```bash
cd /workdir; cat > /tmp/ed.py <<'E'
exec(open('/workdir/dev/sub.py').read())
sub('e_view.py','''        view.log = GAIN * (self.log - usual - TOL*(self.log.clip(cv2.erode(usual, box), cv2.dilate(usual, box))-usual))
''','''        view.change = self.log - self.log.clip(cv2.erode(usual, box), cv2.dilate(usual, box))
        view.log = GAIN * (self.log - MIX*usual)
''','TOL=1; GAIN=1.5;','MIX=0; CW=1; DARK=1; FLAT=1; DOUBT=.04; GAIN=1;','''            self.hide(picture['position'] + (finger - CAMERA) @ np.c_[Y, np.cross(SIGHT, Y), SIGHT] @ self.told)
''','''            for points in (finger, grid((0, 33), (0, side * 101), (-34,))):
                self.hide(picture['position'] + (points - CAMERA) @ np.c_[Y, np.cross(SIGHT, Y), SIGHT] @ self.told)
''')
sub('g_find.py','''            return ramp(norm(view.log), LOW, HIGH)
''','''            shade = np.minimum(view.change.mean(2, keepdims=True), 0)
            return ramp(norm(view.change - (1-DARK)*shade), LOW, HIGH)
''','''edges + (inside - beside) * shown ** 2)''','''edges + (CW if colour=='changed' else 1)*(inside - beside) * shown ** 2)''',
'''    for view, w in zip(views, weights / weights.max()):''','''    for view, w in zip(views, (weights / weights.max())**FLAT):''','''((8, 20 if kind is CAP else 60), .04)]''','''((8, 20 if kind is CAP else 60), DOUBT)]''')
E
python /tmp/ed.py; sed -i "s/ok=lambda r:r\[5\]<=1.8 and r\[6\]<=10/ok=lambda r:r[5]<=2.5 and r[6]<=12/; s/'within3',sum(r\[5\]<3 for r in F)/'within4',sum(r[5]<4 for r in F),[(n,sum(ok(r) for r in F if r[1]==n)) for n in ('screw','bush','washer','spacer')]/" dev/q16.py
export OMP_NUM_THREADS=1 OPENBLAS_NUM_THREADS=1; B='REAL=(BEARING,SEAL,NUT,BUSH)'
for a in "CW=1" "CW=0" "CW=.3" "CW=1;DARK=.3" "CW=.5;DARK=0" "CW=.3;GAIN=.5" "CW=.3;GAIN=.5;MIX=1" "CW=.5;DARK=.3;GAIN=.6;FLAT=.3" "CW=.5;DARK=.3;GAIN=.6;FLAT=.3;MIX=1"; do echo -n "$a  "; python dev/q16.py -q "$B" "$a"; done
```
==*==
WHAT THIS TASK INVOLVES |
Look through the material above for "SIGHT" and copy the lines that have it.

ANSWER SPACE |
''','TOL=1; GAIN=1.5;','MIX=0; CW=1; DARK=1; FLAT=1; DOUBT=.04; GAIN=1;','''            self.hide(picture['position'] + (finger - CAMERA) @ np.c_[Y, np.cross(SIGHT, Y), SIGHT] @ self.told)
                self.hide(picture['position'] + (points - CAMERA) @ np.c_[Y, np.cross(SIGHT, Y), SIGHT] @ self.told)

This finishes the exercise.